Over the past years several young people who have been harmed by gender-affirming care around the world have spoken out and some have initiated litigation against care providers who prescribed them hormonal treatments. Increasing numbers of detransitioners are speaking publicly about their experiences, and the harms they have sufferedResearch in this area is sorely lacking, but it seems likely that liberalised access to gender-affirming care may lead to increased numbers of people who subsequently regret certain interventions, suffer adverse effects, or decide to detransition despite making irreversible changes to their bodies. Some of our member clinicians work with detransitioners clinically and see the impact of this in their practice daily. We had a panel of speakers on this issue at our conference in March this year, including Ritchie Herron who is a detransitioned 35-year-old who began transition in his twenties (see clips from this event here). You are obliged to make a full, independent, transparent systematic review of evidence of long term harms of these policies. 

However, you have appointed a guideline development group with an overwhelming majority of advocates for gender-affirming care, and there does not appear to be anyone in the group who would advocate for the needs of detransitioners, or people who have experienced harm from gender-affirming care.
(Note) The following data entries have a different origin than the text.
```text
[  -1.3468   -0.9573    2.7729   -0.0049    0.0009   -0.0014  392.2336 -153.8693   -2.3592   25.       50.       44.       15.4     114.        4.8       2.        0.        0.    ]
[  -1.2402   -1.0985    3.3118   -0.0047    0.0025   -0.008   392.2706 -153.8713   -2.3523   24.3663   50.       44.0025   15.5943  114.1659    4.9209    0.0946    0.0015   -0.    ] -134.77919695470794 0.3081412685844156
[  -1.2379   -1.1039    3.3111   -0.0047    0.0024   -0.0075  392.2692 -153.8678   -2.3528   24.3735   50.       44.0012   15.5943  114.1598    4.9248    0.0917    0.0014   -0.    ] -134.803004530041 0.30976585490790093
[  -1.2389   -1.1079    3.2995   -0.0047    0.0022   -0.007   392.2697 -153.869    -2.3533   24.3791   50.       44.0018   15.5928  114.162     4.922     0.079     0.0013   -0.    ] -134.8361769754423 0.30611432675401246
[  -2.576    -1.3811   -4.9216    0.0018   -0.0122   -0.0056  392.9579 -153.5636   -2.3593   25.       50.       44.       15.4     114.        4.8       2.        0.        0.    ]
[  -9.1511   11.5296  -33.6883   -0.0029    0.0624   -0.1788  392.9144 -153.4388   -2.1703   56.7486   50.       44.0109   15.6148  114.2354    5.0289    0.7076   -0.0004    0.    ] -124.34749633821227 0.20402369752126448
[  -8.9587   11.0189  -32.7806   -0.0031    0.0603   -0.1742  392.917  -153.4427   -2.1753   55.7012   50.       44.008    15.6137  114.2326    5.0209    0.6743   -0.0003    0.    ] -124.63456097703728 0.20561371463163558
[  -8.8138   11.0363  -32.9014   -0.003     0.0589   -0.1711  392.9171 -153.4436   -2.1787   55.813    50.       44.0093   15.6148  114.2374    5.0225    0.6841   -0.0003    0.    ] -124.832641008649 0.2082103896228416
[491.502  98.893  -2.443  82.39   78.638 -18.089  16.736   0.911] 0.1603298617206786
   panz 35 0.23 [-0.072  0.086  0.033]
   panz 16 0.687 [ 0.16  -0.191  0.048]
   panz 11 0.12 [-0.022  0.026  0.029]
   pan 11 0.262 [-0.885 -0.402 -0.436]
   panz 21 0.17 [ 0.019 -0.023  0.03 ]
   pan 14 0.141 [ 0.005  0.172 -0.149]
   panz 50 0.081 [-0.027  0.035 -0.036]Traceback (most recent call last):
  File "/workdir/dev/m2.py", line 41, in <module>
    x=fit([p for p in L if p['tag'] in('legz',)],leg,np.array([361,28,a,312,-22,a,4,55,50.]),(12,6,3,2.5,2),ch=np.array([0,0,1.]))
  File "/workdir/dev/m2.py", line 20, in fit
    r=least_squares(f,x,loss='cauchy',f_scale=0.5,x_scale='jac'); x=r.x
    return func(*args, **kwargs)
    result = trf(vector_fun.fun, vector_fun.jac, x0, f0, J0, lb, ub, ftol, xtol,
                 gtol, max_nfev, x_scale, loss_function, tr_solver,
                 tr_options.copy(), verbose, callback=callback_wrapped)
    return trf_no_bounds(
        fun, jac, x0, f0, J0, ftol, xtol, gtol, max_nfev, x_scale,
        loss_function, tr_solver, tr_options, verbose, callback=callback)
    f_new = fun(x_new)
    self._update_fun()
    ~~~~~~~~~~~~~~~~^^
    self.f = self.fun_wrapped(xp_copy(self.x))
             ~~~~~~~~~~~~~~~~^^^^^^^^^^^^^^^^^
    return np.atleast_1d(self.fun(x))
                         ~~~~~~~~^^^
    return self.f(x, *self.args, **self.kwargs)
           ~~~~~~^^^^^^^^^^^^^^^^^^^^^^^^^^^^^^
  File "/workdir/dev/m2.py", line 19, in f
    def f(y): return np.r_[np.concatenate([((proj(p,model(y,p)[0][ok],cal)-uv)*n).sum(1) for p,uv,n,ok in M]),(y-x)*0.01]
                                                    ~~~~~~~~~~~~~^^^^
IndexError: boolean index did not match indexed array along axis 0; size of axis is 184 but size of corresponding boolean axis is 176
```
You need to include clinicians that have experience in this group of patients, and detransitioners themselves, in your decision making.

Alliance with WPATH

Further, we note that ten of the 26 guideline development group members are associated with the World Professional Association for Transgender Health (WPATH), and several hold or have recently held leadership positions in the organisation. WPATH produces Standards of Care (SOC) for the care of trans and gender diverse people, and it acts as an advocacy organisation for gender-affirming care.

In our previous communications with you we highlighted the criticism WPATH has received for the poor quality of its own guideline development processes. Since January, the public has seen further evidence that WPATH has been operating in ways that undermine patient safety, evidence-informed practice, and the core ethical principles of medicine with the publication of the WPATH files, leaked documents from WPATH’s internal listserv. The details in these documents cast major doubts about the influence WPATH has in this field, and WHO should note that the NHS in the UK has dropped reference to WPATH´s SOC from its revised guidance on youth gender services.  Of particular relevance to you and this WHO guideline, further information has come into the public domain recently that implicates WPATH leaders in research malfeasance.

WPATH AND RESEARCH MALFEASANCE 

As part of disclosure in a current court case in the USA, emails pertaining to the commissioning of researchers at Johns Hopkins University (JHU) by WPATH to perform systematic reviews and support evidence synthesis for SOC8 have been unsealed. WPATH leadership went to great lengths to suppress the systematic reviews because the reviews’ conclusions did not support the WPATH plans to recommend wide access to hormones and surgeries for all those who desired them, firstly by forcing JHU to withdraw the completed manuscripts that did not meet WPATH’s desired conclusions, and then by requiring that WPATH would have to approve all future publications by JHU related to the project. We understand that media coverage of this story is imminent, and that further documents will be unsealed in the coming months with further details of this controversy. WPATH leaders who are named in the unsealed documents include members of the current WHO guideline development group.

We urge you to consider suspending this guideline process and re-evaluating both the scope of the guideline and the range of stakeholders informing this work. We believe there is a serious reputational risk to WHO if this process is allowed to continue. 

We would very much welcome further discussion with you about these matters.